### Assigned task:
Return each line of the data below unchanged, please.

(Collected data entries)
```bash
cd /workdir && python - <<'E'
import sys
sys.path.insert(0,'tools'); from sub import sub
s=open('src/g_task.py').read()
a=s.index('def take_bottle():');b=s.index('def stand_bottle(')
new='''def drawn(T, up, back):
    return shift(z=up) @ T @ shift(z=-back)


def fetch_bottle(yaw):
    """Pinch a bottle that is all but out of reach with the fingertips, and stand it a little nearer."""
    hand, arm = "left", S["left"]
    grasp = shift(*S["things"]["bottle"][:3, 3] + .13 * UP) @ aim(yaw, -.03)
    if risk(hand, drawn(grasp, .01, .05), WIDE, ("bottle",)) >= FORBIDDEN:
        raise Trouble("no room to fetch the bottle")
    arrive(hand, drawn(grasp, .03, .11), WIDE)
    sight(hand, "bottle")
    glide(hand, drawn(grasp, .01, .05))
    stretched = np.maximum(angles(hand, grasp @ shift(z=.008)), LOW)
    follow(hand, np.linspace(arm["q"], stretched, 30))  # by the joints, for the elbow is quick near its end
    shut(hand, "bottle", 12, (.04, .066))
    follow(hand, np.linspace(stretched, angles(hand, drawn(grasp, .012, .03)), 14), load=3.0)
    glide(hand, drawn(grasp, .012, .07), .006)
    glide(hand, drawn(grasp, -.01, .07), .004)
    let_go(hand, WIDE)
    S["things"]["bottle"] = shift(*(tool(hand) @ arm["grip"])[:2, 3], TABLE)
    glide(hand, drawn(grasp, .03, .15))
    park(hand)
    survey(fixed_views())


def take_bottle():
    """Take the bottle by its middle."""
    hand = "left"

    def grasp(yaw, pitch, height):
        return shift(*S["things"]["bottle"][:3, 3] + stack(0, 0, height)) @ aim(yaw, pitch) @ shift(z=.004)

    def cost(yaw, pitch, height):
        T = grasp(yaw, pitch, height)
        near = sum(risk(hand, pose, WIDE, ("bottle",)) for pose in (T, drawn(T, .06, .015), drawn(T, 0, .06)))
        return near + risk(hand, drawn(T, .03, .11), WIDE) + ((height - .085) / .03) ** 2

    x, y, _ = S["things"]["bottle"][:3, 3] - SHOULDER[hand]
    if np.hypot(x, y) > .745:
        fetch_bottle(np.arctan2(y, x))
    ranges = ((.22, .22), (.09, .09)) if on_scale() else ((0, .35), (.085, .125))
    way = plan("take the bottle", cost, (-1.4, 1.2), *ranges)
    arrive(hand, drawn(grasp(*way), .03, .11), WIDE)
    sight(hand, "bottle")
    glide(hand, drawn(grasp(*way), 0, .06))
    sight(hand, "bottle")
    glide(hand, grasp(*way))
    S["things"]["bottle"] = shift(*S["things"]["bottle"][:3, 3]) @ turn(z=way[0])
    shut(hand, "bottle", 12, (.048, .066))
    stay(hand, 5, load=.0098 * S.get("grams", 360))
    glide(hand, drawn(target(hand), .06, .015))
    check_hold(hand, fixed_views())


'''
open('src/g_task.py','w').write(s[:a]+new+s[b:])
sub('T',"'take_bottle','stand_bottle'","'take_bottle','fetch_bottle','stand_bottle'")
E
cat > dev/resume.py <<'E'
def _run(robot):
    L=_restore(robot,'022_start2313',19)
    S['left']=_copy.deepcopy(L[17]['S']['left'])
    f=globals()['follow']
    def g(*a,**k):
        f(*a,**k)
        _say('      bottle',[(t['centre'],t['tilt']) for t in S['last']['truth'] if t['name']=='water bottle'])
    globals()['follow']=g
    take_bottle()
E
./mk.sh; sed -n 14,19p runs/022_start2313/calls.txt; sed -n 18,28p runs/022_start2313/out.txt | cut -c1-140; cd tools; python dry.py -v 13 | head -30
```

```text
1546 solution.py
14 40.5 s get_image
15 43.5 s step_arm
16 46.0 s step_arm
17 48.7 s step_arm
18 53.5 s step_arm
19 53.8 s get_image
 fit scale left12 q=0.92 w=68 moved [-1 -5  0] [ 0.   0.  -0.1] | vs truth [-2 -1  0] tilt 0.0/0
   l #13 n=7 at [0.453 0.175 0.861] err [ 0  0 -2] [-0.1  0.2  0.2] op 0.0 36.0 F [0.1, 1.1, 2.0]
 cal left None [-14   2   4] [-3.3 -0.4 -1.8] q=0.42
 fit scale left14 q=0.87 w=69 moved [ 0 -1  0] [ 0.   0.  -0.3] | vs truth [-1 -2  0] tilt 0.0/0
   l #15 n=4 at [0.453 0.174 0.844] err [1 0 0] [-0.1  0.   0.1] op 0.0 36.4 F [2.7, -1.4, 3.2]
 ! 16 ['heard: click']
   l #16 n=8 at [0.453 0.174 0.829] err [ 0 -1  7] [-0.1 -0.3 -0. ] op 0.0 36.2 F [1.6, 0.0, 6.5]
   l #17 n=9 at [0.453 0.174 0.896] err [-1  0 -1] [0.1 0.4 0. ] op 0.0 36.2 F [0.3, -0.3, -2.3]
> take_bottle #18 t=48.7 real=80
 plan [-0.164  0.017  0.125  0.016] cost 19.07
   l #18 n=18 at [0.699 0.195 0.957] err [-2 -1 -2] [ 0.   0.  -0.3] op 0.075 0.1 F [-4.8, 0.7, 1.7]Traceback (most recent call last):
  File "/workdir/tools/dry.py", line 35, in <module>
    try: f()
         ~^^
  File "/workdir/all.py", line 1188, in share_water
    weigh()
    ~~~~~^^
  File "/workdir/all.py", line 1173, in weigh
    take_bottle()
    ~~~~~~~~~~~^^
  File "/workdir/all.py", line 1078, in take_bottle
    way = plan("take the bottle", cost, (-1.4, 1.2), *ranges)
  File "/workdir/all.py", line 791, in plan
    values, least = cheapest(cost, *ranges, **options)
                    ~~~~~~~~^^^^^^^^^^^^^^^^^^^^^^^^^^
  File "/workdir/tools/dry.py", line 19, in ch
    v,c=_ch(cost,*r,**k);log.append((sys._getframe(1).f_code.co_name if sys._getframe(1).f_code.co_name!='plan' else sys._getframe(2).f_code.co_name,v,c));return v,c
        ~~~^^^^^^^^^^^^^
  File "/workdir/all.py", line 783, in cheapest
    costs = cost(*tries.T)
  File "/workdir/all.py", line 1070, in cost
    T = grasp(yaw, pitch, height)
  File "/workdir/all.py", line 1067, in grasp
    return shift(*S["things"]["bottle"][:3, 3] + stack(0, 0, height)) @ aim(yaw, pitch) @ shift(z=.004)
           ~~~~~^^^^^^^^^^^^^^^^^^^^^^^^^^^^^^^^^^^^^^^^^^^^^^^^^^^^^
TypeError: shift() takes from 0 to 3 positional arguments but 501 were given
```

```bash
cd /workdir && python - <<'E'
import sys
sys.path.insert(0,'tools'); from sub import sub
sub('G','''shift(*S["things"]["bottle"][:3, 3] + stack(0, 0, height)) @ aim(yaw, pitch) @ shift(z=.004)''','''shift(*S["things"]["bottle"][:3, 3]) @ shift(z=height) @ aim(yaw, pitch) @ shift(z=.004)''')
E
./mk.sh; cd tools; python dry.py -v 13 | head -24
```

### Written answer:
```bash
cd /workdir && python - <<'E'
import sys
sys.path.insert(0,'tools'); from sub import sub
s=open('src/g_task.py').read()
a=s.index('def take_bottle():');b=s.index('def stand_bottle(')
new='''def drawn(T, up, back):
    return shift(z=up) @ T @ shift(z=-back)


def fetch_bottle(yaw):
    """Pinch a bottle that is all but out of reach with the fingertips, and stand it a little nearer."""
    hand, arm = "left", S["left"]
    grasp = shift(*S["things"]["bottle"][:3, 3] + .13 * UP) @ aim(yaw, -.03)
    if risk(hand, drawn(grasp, .01, .05), WIDE, ("bottle",)) >= FORBIDDEN:
        raise Trouble("no room to fetch the bottle")
    arrive(hand, drawn(grasp, .03, .11), WIDE)
    sight(hand, "bottle")
    glide(hand, drawn(grasp, .01, .05))
    stretched = np.maximum(angles(hand, grasp @ shift(z=.008)), LOW)
    follow(hand, np.linspace(arm["q"], stretched, 30))  # by the joints, for the elbow is quick near its end
    shut(hand, "bottle", 12, (.04, .066))
    follow(hand, np.linspace(stretched, angles(hand, drawn(grasp, .012, .03)), 14), load=3.0)
    glide(hand, drawn(grasp, .012, .07), .006)
    glide(hand, drawn(grasp, -.01, .07), .004)
    let_go(hand, WIDE)
    S["things"]["bottle"] = shift(*(tool(hand) @ arm["grip"])[:2, 3], TABLE)
    glide(hand, drawn(grasp, .03, .15))
    park(hand)
    survey(fixed_views())


def take_bottle():
    """Take the bottle by its middle."""
    hand = "left"

    def grasp(yaw, pitch, height):
        return shift(*S["things"]["bottle"][:3, 3] + stack(0, 0, height)) @ aim(yaw, pitch) @ shift(z=.004)

    def cost(yaw, pitch, height):
        T = grasp(yaw, pitch, height)
        near = sum(risk(hand, pose, WIDE, ("bottle",)) for pose in (T, drawn(T, .06, .015), drawn(T, 0, .06)))
        return near + risk(hand, drawn(T, .03, .11), WIDE) + ((height - .085) / .03) ** 2

    x, y, _ = S["things"]["bottle"][:3, 3] - SHOULDER[hand]
    if np.hypot(x, y) > .745:
        fetch_bottle(np.arctan2(y, x))
    ranges = ((.22, .22), (.09, .09)) if on_scale() else ((0, .35), (.085, .125))
    way = plan("take the bottle", cost, (-1.4, 1.2), *ranges)
    arrive(hand, drawn(grasp(*way), .03, .11), WIDE)
    sight(hand, "bottle")
    glide(hand, drawn(grasp(*way), 0, .06))
    sight(hand, "bottle")
    glide(hand, grasp(*way))
    S["things"]["bottle"] = shift(*S["things"]["bottle"][:3, 3]) @ turn(z=way[0])
    shut(hand, "bottle", 12, (.048, .066))
    stay(hand, 5, load=.0098 * S.get("grams", 360))
    glide(hand, drawn(target(hand), .06, .015))
    check_hold(hand, fixed_views())


'''
open('src/g_task.py','w').write(s[:a]+new+s[b:])
sub('T',"'take_bottle','stand_bottle'","'take_bottle','fetch_bottle','stand_bottle'")
E
cat > dev/resume.py <<'E'
def _run(robot):
    L=_restore(robot,'022_start2313',19)
    S['left']=_copy.deepcopy(L[17]['S']['left'])
    f=globals()['follow']
    def g(*a,**k):
        f(*a,**k)
        _say('      bottle',[(t['centre'],t['tilt']) for t in S['last']['truth'] if t['name']=='water bottle'])
    globals()['follow']=g
    take_bottle()
E
./mk.sh; sed -n 14,19p runs/022_start2313/calls.txt; sed -n 18,28p runs/022_start2313/out.txt | cut -c1-140; cd tools; python dry.py -v 13 | head -30
```

```text
1546 solution.py
14 40.5 s get_image
15 43.5 s step_arm
16 46.0 s step_arm
17 48.7 s step_arm
18 53.5 s step_arm
19 53.8 s get_image
 fit scale left12 q=0.92 w=68 moved [-1 -5  0] [ 0.   0.  -0.1] | vs truth [-2 -1  0] tilt 0.0/0
   l #13 n=7 at [0.453 0.175 0.861] err [ 0  0 -2] [-0.1  0.2  0.2] op 0.0 36.0 F [0.1, 1.1, 2.0]
 cal left None [-14   2   4] [-3.3 -0.4 -1.8] q=0.42
 fit scale left14 q=0.87 w=69 moved [ 0 -1  0] [ 0.   0.  -0.3] | vs truth [-1 -2  0] tilt 0.0/0
   l #15 n=4 at [0.453 0.174 0.844] err [1 0 0] [-0.1  0.   0.1] op 0.0 36.4 F [2.7, -1.4, 3.2]
 ! 16 ['heard: click']
   l #16 n=8 at [0.453 0.174 0.829] err [ 0 -1  7] [-0.1 -0.3 -0. ] op 0.0 36.2 F [1.6, 0.0, 6.5]
   l #17 n=9 at [0.453 0.174 0.896] err [-1  0 -1] [0.1 0.4 0. ] op 0.0 36.2 F [0.3, -0.3, -2.3]
> take_bottle #18 t=48.7 real=80
 plan [-0.164  0.017  0.125  0.016] cost 19.07
   l #18 n=18 at [0.699 0.195 0.957] err [-2 -1 -2] [ 0.   0.  -0.3] op 0.075 0.1 F [-4.8, 0.7, 1.7]Traceback (most recent call last):
  File "/workdir/tools/dry.py", line 35, in <module>
    try: f()
         ~^^
  File "/workdir/all.py", line 1188, in share_water
    weigh()
    ~~~~~^^
  File "/workdir/all.py", line 1173, in weigh
    take_bottle()
    ~~~~~~~~~~~^^
  File "/workdir/all.py", line 1078, in take_bottle
    way = plan("take the bottle", cost, (-1.4, 1.2), *ranges)
  File "/workdir/all.py", line 791, in plan
    values, least = cheapest(cost, *ranges, **options)
                    ~~~~~~~~^^^^^^^^^^^^^^^^^^^^^^^^^^
  File "/workdir/tools/dry.py", line 19, in ch
    v,c=_ch(cost,*r,**k);log.append((sys._getframe(1).f_code.co_name if sys._getframe(1).f_code.co_name!='plan' else sys._getframe(2).f_code.co_name,v,c));return v,c
        ~~~^^^^^^^^^^^^^
  File "/workdir/all.py", line 783, in cheapest
    costs = cost(*tries.T)
  File "/workdir/all.py", line 1070, in cost
    T = grasp(yaw, pitch, height)
  File "/workdir/all.py", line 1067, in grasp
    return shift(*S["things"]["bottle"][:3, 3] + stack(0, 0, height)) @ aim(yaw, pitch) @ shift(z=.004)
           ~~~~~^^^^^^^^^^^^^^^^^^^^^^^^^^^^^^^^^^^^^^^^^^^^^^^^^^^^^
TypeError: shift() takes from 0 to 3 positional arguments but 501 were given
```

```bash
cd /workdir && python - <<'E'
import sys
sys.path.insert(0,'tools'); from sub import sub
sub('G','''shift(*S["things"]["bottle"][:3, 3] + stack(0, 0, height)) @ aim(yaw, pitch) @ shift(z=.004)''','''shift(*S["things"]["bottle"][:3, 3]) @ shift(z=height) @ aim(yaw, pitch) @ shift(z=.004)''')
E
./mk.sh; cd tools; python dry.py -v 13 | head -24
```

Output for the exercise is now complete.